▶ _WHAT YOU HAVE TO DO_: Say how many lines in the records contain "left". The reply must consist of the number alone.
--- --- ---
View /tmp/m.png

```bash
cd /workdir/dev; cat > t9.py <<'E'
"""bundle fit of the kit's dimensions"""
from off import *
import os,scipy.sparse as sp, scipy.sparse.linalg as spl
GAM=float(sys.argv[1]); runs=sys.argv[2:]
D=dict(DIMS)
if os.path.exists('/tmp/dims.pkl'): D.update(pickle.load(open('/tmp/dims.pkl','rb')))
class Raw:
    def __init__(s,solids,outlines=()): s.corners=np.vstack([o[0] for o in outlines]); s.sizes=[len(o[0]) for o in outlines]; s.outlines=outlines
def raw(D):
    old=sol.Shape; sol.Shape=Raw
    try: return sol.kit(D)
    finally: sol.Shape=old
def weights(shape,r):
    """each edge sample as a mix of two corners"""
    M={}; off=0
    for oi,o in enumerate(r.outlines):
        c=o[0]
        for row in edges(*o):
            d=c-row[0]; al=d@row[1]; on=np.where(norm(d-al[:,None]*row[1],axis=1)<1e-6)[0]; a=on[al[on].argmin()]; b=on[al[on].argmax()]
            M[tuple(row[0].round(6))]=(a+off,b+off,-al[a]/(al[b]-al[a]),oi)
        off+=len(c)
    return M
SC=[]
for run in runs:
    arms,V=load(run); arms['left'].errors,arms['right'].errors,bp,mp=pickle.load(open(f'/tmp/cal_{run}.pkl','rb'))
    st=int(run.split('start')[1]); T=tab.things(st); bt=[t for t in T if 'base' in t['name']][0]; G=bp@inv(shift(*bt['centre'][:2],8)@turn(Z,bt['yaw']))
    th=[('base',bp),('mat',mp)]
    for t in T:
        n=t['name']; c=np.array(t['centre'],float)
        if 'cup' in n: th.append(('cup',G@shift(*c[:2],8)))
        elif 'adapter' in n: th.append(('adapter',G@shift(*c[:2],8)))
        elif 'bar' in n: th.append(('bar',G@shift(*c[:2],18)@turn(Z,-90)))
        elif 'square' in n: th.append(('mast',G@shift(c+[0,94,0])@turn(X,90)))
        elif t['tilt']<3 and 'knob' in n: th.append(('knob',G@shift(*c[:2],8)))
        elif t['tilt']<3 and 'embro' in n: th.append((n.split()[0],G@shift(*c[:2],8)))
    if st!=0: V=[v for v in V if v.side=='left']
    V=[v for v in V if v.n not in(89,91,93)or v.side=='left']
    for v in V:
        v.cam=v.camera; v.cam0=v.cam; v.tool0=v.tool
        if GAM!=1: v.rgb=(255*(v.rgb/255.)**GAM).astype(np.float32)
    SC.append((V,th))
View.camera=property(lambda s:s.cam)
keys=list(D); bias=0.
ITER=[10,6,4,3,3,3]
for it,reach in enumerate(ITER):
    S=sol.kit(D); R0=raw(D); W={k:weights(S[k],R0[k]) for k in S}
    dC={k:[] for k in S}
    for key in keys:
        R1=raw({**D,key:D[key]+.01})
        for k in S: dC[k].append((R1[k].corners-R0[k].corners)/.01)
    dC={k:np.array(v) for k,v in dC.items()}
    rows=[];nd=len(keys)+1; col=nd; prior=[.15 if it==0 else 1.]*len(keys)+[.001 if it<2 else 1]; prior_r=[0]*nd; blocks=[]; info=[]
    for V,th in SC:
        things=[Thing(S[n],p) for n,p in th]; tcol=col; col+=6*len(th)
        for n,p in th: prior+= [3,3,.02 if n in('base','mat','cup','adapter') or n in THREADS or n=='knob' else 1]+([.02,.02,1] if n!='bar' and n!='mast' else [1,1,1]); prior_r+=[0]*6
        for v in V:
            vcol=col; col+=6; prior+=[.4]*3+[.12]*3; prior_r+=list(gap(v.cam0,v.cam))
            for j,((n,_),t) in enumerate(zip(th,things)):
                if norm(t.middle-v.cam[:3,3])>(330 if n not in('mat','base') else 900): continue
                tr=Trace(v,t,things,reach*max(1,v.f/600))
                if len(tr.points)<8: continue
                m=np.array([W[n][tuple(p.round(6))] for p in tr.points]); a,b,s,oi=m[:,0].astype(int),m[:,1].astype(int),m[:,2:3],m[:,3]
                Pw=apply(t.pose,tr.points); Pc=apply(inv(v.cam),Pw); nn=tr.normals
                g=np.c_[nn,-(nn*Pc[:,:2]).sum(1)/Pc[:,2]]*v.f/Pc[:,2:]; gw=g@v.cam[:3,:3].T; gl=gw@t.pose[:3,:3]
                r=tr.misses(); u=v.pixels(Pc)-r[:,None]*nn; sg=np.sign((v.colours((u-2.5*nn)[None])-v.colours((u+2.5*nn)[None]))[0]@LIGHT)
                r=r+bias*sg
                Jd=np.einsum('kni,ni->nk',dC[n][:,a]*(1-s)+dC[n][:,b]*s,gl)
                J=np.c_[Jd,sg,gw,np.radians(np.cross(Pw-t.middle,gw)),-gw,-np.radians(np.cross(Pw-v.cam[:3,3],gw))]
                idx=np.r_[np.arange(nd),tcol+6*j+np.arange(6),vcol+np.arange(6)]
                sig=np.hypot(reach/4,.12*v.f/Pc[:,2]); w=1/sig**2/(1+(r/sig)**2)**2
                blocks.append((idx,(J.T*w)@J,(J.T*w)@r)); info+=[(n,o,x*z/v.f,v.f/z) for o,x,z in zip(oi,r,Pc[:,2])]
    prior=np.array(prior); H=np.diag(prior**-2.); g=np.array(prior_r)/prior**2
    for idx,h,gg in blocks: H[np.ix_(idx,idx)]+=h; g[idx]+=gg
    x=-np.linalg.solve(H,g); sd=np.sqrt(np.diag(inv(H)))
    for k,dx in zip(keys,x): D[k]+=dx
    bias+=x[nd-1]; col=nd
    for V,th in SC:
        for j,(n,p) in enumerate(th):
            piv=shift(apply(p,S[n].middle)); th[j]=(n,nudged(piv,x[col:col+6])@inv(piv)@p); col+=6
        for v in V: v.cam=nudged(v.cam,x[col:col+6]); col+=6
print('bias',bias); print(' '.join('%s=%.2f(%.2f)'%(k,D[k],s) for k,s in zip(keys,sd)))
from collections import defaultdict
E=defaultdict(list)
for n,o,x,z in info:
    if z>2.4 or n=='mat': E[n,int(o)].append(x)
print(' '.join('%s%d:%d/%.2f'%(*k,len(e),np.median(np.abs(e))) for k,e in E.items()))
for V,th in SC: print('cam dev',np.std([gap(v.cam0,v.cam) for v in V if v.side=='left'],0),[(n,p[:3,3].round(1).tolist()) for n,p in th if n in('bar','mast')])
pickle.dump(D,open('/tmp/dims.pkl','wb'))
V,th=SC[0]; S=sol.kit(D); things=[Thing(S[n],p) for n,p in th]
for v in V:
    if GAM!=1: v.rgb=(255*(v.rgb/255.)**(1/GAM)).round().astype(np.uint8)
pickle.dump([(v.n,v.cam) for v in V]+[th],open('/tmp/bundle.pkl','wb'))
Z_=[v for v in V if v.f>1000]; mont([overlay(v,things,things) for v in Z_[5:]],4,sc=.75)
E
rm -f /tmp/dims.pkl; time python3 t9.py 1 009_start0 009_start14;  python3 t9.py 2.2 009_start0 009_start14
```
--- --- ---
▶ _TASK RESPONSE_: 4